Discrimination and lack of documents exclude Chin from the better-paid jobs. Chin interviewees say that the typical salary earned by Chin workers is roughly 100 Rupees (US$2) a day for 10- to 16-hour work days. Some survive off much less. Mizo workers that perform the same work are typically paid more.
Most Chin are able to work only a couple of days per week. One woman said she sells vegetables in the market and her husband cuts wood in the forest, both earning about 100 Rupees (US$2) per day in Champhai, Mizoram. When work is unavailable, some rely on loans from friends, and end up trapped in debt. Others forage for food in the forest to eat or sell.
Exploitative and abusive work environments are a common problem for the Chins. Several Chin interviewees said their Mizo employers often do not pay them as promised, but they dare not complain for fear of being fired, evicted, or deported.
Chin women are particularly at risk working in abusive and exploitative environments in Mizoram. Many are employed as traditional handloom weavers, where they are often required by their employers to work very long hours and live at the workplace. Most Chin weavers are not paid salaries but instead receive low wages on a piece-by-piece basis. Their wages typically depend on the intricacy of the weaving pattern and how much the weaving is sold for, decisions decided upon by the employer. Although exact wages depend on many factors, most Chin weavers receive 150 Rupees (US$3.50) for completing four to five weavings a day. Chin weavers in Mizoram typically work in small, cramped rooms with limited natural light. As handloom machines take up a considerable amount of space, there is little room to sleep. In some instances, weavers must sleep on their machines.
Many Chin women and girls, mostly between the ages of 12 and 20, work as live-in domestic workers. Domestic workers often work very long hours for little pay. The exact wages often depends on the employer, but Chin domestic workers typically earn 200 to 1,500 Rupees (US$4.50 to $35) per month for 16 hour days. The risk of abuse and exploitation, including rape and sexual violence, beatings, failure to receive promised wages, and other problems, is high.

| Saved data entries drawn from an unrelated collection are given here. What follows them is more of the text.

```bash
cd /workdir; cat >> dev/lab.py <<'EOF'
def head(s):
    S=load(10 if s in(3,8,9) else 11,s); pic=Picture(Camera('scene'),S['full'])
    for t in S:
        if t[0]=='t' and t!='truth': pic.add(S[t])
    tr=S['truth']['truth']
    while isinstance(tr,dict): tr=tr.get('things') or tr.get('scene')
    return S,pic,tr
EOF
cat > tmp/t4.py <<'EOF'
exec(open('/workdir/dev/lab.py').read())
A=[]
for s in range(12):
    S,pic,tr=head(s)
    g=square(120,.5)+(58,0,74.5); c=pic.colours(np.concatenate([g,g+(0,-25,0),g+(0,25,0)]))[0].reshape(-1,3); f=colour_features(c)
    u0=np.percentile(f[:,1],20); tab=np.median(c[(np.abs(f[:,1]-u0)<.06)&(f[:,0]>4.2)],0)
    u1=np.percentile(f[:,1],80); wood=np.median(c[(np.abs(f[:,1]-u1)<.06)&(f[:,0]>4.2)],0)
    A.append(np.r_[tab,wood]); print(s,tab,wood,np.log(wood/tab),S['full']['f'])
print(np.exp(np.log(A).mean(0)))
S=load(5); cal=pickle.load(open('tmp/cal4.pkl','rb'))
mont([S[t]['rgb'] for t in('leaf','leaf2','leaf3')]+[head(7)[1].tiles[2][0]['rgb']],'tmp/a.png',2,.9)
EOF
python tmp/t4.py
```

Indian law prohibits the employment of children under age 14 in occupations deemed hazardous, a list that includes domestic work, using handlooms or powerlooms, and in weaving workshops.
VI. India's Legal Obligations: A Need for Protection
India, which has not joined either the 1951 Convention Relating to the Status of Refugees (1951 Refugee Convention) or its 1967 Protocol, lacks a domestic legal framework to determine asylum claims or recognize refugees. The treatment of refugees falls under India's Registration of Foreigners Act of 1939, the Foreigners Act of 1946, and the Foreigners Order of 1948, which do not distinguish between undocumented migrants and refugees. Under Indian law, the government can arrest, detain, and deport any undocumented migrant.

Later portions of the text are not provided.